Download: Hyper Light Drifter on Steam
Bottom line: Pick Hyper Light Drifter when the pixel-art mood and wordless storytelling appeal more than dialogue and quest log.
How to pick the right one
If you want to study Yacht Club’s design lineage, Shovel Knight: Treasure Trove is the canon. If you want puzzle-density above all, Tunic. If the combat feel is what you want repeated, Death’s Door is the closest match.
If retro homage with a twist is the appeal, install The Messenger. If you want darker atmosphere and you accept higher difficulty, Blasphemous. If you somehow have not played the genre-defining Metroidvania, Hollow Knight is mandatory.
If mood and wordless storytelling carry the experience for you, Hyper Light Drifter is the pixel-art high-water mark.
Replay Mina for a second run on the harder difficulty when none of these feel right. Yacht Club has hinted at post-launch content; the second playthrough holds up while you wait.
FAQ
What is the best free Mina the Hollower alternative?
There is no fully free pick in this list. Demos exist for several (Tunic, Death’s Door, Hollow Knight on occasion). The cheapest paid option is Hollow Knight at $14.99.
Is Tunic more like Zelda than Mina the Hollower?
Tunic is closer to top-down Zelda’s exploration-and-decoding loop. Mina draws more from Castlevania and Zelda II’s combat rhythm. They sit on different sides of the broad Zelda-influence spectrum.

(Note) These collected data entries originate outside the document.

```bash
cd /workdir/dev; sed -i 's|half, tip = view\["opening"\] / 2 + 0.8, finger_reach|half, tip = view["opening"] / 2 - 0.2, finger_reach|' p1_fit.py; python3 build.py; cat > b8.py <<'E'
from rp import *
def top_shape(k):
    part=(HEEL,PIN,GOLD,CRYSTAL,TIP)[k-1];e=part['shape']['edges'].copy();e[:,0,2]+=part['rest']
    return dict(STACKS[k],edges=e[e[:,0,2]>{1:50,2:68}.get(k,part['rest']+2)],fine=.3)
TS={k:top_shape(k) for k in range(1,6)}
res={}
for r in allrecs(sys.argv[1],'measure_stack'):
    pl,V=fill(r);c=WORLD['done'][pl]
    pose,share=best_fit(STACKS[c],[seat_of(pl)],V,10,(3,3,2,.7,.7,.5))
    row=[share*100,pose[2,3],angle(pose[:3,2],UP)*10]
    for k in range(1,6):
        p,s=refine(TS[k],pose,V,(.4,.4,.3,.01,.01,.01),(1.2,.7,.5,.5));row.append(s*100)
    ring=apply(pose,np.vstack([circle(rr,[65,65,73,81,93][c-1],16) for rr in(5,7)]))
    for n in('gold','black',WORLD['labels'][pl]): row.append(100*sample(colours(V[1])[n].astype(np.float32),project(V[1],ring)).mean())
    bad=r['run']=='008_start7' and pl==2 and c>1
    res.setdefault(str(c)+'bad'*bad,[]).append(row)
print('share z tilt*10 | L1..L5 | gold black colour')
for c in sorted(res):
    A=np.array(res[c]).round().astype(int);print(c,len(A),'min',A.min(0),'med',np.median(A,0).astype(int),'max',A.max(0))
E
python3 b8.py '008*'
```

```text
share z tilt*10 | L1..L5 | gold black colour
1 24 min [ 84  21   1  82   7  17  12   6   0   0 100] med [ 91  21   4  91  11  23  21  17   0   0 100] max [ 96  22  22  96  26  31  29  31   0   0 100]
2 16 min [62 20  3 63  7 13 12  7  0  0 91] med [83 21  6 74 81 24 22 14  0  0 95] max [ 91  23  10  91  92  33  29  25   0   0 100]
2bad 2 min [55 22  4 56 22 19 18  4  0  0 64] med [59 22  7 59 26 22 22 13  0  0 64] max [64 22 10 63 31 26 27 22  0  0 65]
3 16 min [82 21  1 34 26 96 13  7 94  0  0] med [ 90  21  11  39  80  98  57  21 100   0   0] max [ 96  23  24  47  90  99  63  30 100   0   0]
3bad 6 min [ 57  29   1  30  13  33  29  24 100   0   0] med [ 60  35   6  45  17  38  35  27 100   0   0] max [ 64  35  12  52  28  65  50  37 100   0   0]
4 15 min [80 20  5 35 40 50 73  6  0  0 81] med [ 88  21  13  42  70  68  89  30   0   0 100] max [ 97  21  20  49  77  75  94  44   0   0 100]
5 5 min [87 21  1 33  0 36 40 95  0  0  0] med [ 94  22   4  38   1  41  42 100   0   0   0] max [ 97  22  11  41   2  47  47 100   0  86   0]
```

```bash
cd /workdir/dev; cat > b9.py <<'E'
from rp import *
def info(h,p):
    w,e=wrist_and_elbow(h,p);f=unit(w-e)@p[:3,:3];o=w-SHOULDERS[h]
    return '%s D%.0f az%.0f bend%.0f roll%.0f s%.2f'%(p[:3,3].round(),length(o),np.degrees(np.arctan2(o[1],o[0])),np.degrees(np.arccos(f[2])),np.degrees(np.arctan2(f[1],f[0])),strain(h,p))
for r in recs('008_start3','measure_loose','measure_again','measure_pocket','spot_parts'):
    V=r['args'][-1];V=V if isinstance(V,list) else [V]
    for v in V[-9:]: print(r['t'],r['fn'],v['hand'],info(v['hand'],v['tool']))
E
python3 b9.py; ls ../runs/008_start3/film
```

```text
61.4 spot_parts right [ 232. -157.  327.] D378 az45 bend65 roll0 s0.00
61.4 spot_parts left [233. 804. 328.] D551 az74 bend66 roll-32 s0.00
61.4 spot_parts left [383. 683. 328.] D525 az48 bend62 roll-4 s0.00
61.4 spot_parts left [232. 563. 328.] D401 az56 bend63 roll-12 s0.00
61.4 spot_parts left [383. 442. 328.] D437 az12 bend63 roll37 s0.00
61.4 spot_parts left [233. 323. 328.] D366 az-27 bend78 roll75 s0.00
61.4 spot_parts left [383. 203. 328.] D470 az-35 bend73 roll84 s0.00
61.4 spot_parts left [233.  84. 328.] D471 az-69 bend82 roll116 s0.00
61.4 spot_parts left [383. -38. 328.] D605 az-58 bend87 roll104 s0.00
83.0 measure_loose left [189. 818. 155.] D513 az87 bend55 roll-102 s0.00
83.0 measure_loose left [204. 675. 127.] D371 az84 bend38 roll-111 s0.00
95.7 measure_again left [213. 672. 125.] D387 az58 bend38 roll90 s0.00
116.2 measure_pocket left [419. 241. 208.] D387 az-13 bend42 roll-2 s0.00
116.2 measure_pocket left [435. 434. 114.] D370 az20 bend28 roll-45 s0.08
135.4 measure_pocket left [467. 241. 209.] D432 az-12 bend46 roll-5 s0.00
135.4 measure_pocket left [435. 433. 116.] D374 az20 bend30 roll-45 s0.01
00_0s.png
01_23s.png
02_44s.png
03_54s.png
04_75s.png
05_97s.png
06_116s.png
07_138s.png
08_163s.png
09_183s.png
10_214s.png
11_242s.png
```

Does Mina the Hollower have a Steam Deck mode?
Yes, Mina the Hollower is Steam Deck Verified. Every alternative on this list that lists Linux support also runs cleanly on Deck.
Are any of these games made by ex-Yacht Club developers?
Several composers and pixel artists who worked on Shovel Knight have credits on other entries (Jake Kaufman’s soundtrack work spans multiple picks). No game on this list is a Yacht Club spinoff studio.
What should I play after I finish all seven?
Look at Iconoclasts, Animal Well, Crypt Custodian, Pseudoregalia, or Pizza Tower. The 2D action category in 2026 is wide enough that the “what next” question has more answers every six months.